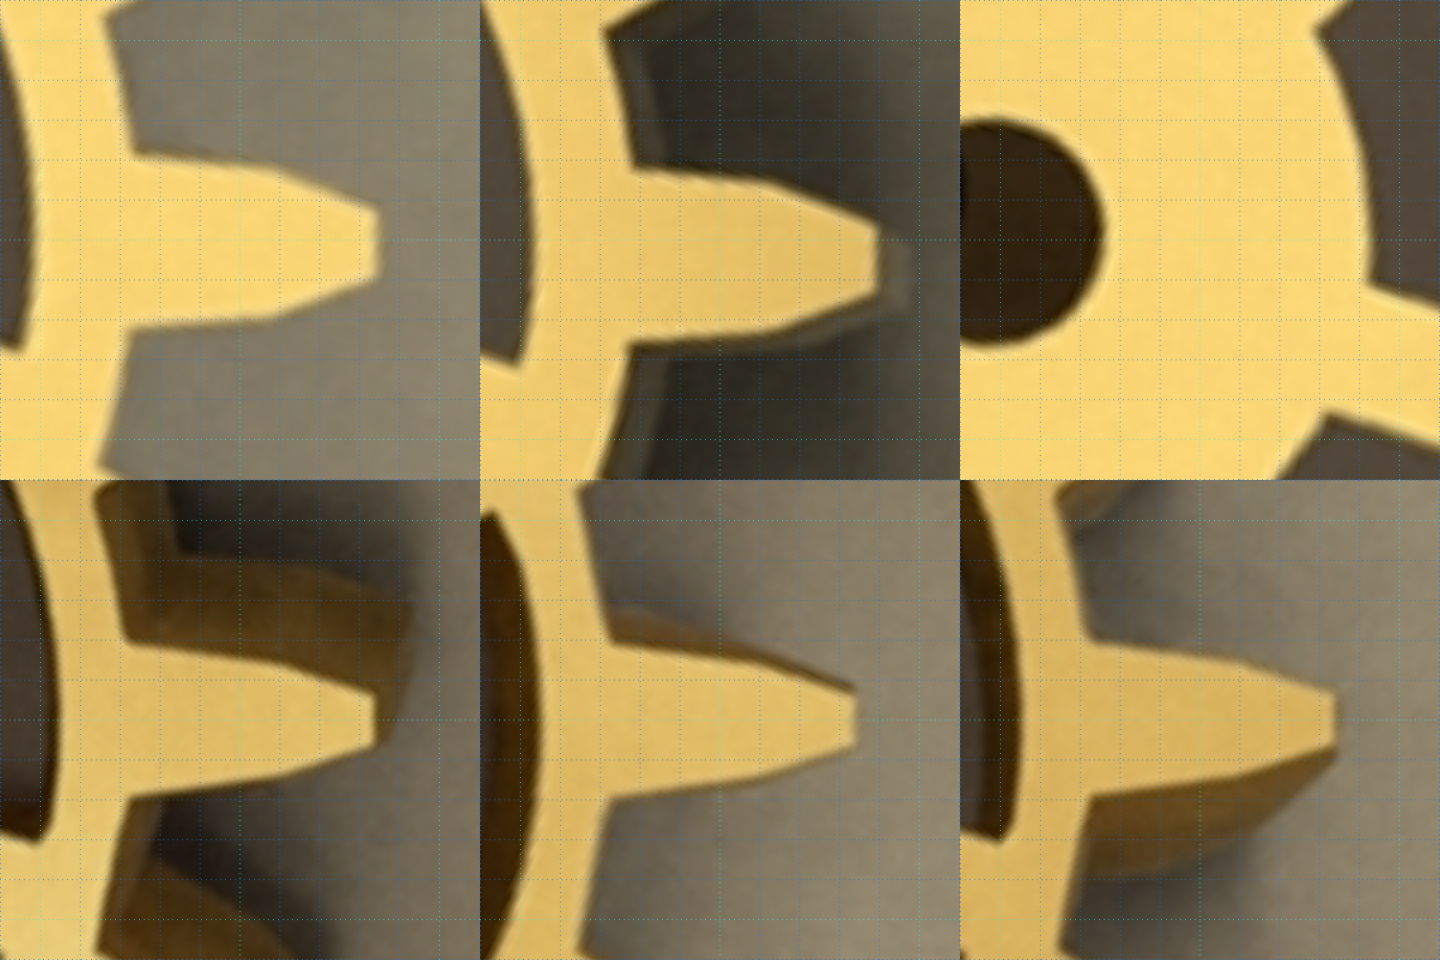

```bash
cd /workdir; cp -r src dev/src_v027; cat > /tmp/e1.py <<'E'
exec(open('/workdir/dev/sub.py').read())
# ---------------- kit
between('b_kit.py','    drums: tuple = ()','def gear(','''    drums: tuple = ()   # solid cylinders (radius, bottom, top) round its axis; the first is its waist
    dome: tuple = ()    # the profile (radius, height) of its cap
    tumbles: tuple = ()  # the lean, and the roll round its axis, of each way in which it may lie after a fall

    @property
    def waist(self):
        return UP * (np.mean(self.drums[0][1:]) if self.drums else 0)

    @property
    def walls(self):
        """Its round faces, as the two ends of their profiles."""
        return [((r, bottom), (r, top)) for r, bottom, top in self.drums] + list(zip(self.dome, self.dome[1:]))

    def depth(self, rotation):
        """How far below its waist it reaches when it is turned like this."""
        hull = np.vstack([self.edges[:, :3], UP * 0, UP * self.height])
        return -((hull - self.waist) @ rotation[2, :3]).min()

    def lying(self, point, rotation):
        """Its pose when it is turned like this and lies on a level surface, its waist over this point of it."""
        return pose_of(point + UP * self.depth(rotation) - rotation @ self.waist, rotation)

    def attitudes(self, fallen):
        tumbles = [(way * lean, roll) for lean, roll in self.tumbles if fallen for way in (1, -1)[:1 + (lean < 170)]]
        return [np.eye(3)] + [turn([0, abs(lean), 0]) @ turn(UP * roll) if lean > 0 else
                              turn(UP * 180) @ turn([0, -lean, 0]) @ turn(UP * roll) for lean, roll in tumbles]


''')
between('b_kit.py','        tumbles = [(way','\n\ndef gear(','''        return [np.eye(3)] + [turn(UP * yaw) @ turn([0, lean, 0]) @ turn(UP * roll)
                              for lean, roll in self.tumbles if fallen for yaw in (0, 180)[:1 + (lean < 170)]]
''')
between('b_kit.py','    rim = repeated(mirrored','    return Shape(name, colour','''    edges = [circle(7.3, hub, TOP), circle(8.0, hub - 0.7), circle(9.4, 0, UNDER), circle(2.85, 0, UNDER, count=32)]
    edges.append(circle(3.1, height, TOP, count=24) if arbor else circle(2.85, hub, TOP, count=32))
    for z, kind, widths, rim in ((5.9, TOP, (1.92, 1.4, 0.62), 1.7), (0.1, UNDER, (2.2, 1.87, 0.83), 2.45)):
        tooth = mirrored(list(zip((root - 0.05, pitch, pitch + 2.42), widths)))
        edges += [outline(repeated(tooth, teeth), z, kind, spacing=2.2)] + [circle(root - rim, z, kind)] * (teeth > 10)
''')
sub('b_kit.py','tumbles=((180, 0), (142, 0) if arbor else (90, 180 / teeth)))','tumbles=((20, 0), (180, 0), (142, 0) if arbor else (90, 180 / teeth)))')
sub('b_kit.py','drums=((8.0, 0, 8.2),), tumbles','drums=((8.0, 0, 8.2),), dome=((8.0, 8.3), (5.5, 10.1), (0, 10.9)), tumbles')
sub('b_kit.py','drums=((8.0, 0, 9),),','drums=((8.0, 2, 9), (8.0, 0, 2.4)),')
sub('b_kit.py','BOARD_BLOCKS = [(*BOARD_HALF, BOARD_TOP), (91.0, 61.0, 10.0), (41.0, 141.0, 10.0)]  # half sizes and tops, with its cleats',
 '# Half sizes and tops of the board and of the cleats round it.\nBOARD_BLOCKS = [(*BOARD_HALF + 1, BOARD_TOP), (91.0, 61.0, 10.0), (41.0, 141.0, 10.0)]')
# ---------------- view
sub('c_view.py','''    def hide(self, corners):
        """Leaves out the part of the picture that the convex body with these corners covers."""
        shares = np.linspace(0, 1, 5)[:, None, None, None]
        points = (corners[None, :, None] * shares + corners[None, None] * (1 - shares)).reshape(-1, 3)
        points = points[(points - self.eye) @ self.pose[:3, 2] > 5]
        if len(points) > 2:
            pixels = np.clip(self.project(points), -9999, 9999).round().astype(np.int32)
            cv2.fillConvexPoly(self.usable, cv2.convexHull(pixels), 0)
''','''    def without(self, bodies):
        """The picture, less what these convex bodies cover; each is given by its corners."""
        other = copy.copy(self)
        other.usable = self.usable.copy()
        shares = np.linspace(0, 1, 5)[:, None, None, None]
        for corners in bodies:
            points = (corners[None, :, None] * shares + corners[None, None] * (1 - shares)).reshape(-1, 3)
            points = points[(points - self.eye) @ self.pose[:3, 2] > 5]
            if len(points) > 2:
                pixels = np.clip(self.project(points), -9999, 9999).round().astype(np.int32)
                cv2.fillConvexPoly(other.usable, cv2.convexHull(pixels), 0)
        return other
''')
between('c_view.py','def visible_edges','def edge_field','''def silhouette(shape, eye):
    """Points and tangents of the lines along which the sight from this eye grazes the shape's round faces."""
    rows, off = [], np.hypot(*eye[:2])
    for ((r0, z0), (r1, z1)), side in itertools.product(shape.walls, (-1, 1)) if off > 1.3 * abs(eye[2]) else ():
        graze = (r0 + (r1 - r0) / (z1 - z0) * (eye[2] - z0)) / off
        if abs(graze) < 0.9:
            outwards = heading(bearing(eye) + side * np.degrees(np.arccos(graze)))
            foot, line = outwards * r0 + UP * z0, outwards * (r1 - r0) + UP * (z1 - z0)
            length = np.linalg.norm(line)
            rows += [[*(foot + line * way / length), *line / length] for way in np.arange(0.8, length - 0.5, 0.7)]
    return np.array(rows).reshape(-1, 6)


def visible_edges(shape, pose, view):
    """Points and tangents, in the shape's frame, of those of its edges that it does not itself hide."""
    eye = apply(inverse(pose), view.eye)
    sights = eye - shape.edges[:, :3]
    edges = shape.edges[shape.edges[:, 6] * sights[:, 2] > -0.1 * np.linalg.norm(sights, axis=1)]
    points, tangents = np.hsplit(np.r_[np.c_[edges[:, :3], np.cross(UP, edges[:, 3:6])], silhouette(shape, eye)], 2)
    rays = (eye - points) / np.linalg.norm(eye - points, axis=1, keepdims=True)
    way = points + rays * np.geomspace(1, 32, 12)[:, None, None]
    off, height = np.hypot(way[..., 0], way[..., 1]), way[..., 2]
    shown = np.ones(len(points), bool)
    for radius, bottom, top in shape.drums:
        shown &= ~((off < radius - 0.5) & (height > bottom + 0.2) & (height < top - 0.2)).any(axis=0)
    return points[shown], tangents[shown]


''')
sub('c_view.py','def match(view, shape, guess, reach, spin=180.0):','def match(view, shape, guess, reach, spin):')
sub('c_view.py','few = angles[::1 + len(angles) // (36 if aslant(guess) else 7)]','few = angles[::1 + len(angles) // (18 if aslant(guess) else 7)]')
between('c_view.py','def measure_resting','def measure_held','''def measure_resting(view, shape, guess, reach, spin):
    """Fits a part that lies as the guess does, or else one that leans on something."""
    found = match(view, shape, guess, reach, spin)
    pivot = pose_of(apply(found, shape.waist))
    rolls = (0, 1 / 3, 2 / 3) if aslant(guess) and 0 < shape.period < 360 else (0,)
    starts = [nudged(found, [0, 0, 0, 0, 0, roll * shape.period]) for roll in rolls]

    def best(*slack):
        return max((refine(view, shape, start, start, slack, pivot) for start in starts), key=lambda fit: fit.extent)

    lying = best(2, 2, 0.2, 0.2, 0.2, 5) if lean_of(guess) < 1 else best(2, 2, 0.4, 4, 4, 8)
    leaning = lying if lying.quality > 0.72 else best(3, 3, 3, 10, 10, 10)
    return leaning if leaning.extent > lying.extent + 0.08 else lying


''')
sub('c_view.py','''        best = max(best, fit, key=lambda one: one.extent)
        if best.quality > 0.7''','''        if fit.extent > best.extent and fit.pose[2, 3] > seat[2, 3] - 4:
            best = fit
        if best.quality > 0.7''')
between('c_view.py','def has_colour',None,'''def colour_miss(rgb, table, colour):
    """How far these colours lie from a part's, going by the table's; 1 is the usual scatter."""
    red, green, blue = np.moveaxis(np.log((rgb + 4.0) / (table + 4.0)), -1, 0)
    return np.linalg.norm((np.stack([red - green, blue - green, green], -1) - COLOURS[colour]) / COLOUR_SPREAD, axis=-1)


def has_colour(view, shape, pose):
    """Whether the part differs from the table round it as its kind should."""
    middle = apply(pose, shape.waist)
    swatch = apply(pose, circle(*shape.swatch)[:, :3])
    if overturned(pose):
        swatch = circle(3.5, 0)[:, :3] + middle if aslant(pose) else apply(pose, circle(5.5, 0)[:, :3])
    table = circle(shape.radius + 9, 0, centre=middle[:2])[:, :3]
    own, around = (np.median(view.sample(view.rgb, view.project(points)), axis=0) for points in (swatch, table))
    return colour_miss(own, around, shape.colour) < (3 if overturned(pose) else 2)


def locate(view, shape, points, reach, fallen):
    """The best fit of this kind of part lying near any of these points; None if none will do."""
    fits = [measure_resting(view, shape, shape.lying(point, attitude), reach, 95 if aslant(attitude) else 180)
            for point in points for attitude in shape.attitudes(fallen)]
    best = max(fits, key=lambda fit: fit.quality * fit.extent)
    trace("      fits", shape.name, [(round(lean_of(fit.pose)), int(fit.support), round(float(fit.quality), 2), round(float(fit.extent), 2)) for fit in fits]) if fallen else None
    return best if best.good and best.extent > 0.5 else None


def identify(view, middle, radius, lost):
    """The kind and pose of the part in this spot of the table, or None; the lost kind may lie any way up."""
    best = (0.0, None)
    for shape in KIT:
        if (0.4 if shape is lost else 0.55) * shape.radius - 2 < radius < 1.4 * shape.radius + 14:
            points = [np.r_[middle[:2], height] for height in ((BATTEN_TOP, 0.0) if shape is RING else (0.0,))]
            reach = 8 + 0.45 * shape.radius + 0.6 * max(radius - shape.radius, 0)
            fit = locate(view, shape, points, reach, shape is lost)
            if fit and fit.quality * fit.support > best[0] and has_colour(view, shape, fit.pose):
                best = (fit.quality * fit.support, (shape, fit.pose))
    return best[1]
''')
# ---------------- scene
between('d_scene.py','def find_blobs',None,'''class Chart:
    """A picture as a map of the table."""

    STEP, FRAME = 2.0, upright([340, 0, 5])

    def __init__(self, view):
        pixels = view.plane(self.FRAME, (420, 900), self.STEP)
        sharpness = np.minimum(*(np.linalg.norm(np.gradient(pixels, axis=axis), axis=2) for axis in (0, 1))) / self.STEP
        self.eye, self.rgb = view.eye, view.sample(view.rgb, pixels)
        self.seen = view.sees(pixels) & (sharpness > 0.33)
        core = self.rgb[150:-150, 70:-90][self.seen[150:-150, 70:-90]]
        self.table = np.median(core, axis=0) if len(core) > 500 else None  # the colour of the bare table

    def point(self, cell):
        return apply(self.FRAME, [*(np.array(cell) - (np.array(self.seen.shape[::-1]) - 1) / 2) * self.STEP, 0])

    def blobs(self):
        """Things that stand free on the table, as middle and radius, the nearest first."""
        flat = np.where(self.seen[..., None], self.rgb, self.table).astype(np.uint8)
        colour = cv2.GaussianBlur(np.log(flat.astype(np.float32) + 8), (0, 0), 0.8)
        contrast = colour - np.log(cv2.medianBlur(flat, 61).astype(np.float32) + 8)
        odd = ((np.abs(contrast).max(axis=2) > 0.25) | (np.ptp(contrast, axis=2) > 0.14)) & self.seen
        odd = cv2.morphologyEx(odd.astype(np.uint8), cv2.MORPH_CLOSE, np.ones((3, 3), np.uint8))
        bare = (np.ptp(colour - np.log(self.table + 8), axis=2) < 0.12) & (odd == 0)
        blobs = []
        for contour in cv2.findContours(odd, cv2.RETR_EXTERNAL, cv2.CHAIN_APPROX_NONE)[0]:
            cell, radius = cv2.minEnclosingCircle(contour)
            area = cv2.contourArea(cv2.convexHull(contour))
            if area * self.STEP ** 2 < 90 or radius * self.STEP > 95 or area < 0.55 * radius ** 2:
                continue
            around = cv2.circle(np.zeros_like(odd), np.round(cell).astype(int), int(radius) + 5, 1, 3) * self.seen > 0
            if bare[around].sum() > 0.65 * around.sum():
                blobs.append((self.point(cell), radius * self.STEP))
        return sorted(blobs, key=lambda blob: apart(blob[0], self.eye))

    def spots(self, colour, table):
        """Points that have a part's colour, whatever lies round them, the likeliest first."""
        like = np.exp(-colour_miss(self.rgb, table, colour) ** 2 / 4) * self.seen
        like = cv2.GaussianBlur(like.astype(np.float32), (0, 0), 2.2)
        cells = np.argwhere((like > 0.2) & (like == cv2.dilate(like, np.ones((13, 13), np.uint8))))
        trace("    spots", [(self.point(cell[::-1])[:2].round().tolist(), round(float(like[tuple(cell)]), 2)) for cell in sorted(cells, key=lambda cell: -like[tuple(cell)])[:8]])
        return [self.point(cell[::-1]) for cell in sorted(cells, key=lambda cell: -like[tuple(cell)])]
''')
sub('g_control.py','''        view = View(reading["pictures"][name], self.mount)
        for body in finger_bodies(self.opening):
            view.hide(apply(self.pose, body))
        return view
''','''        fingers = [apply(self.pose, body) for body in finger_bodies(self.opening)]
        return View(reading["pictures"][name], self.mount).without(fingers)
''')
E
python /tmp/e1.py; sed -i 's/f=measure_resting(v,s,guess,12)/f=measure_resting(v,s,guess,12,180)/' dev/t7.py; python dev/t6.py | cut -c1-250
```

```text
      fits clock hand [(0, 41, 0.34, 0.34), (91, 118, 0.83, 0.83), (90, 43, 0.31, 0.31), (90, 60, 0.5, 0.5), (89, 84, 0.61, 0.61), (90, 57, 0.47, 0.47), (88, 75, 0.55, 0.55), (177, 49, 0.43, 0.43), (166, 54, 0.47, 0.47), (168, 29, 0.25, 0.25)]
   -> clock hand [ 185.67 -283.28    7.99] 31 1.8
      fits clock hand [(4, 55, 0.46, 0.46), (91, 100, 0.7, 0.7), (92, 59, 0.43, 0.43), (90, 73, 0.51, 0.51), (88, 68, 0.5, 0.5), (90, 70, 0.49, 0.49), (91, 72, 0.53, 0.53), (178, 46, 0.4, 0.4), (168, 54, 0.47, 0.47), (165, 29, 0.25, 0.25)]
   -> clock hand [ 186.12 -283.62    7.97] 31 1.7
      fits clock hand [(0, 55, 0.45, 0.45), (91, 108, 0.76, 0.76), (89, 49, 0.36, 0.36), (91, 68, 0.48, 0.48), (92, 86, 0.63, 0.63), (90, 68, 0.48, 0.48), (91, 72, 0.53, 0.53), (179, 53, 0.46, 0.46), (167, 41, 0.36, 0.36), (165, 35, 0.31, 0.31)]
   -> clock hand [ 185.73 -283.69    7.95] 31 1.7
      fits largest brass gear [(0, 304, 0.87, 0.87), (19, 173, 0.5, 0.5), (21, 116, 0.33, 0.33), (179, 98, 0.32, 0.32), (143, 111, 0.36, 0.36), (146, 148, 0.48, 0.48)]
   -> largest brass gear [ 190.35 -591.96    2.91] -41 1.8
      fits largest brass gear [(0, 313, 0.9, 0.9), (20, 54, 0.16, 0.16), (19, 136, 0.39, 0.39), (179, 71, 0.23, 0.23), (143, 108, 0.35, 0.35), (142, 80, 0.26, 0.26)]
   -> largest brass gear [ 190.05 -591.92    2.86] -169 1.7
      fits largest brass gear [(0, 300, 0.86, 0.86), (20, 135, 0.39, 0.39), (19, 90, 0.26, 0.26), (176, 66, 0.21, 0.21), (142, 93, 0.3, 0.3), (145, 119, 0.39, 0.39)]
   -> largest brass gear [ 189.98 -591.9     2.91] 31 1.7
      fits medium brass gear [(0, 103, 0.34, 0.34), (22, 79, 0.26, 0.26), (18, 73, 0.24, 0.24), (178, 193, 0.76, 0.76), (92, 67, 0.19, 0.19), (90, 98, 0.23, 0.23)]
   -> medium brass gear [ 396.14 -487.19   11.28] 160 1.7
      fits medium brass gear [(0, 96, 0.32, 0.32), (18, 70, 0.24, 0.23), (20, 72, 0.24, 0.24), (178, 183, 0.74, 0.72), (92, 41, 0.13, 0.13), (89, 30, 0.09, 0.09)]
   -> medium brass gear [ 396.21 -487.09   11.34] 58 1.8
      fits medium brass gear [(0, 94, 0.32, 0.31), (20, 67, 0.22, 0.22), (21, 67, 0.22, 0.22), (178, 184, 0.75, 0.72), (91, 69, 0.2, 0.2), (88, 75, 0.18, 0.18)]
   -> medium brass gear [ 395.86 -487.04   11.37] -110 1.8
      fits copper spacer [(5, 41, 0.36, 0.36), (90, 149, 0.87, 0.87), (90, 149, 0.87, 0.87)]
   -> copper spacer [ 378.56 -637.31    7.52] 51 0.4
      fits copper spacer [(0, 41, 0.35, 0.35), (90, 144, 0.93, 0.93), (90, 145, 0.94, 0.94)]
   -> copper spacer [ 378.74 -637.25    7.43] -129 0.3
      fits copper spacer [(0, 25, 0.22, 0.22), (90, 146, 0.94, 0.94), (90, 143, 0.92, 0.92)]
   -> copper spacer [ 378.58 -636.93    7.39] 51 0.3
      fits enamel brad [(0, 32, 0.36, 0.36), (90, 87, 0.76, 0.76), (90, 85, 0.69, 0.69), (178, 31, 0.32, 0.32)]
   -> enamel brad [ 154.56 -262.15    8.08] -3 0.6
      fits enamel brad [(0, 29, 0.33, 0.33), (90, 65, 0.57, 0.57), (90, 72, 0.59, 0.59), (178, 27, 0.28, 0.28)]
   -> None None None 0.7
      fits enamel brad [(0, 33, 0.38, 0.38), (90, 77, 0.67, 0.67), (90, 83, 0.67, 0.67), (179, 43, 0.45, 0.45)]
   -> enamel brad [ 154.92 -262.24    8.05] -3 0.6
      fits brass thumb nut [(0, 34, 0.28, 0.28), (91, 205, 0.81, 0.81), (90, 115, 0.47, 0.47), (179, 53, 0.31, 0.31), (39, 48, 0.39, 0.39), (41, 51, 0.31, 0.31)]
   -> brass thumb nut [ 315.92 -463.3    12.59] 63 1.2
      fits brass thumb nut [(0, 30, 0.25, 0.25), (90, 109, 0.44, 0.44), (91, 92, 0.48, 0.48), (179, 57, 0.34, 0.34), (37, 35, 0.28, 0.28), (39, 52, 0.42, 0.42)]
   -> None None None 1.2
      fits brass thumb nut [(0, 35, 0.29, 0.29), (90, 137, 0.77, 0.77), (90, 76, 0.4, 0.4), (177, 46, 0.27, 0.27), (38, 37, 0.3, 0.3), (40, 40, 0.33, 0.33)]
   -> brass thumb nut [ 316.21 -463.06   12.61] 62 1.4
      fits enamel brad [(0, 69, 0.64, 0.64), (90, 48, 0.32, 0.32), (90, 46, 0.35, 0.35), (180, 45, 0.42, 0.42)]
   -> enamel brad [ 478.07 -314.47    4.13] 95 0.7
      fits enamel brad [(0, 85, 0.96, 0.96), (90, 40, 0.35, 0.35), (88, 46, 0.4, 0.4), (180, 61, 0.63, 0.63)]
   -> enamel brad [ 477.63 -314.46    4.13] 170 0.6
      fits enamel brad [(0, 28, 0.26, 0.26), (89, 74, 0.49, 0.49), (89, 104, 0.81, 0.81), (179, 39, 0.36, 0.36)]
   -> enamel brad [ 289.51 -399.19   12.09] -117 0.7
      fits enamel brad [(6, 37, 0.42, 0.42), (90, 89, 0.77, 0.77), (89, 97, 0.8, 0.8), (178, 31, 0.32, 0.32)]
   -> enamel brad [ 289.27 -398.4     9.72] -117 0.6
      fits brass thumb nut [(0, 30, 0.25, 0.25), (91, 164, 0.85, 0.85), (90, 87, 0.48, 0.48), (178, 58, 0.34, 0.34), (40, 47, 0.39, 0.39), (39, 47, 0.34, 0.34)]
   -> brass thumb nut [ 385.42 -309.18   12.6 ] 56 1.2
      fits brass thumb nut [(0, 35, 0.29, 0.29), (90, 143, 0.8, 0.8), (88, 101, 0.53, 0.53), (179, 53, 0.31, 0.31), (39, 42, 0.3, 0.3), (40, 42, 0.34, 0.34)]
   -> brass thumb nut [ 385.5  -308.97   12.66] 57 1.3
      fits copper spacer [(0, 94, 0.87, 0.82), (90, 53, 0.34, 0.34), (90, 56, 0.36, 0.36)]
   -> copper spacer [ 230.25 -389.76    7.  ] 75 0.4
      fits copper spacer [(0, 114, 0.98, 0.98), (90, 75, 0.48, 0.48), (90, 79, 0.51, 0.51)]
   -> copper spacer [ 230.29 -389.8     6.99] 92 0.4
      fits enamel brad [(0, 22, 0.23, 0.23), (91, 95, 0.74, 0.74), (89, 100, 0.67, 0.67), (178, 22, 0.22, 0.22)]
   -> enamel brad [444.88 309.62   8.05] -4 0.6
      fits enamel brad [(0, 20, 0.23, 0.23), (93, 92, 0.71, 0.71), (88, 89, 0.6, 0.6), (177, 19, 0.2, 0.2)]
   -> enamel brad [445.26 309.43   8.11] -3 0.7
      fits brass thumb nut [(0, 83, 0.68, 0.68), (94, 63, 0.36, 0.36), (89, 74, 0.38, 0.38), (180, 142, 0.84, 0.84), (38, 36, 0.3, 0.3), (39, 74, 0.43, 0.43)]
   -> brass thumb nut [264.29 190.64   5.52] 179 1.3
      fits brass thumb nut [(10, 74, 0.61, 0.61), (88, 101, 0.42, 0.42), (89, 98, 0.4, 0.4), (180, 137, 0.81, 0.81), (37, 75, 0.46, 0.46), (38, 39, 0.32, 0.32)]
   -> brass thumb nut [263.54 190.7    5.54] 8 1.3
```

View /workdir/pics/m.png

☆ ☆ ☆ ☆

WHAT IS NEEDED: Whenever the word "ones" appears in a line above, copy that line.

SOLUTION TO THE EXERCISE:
    shown = np.ones(len(points), bool)
        odd = cv2.morphologyEx(odd.astype(np.uint8), cv2.MORPH_CLOSE, np.ones((3, 3), np.uint8))
        cells = np.argwhere((like > 0.2) & (like == cv2.dilate(like, np.ones((13, 13), np.uint8))))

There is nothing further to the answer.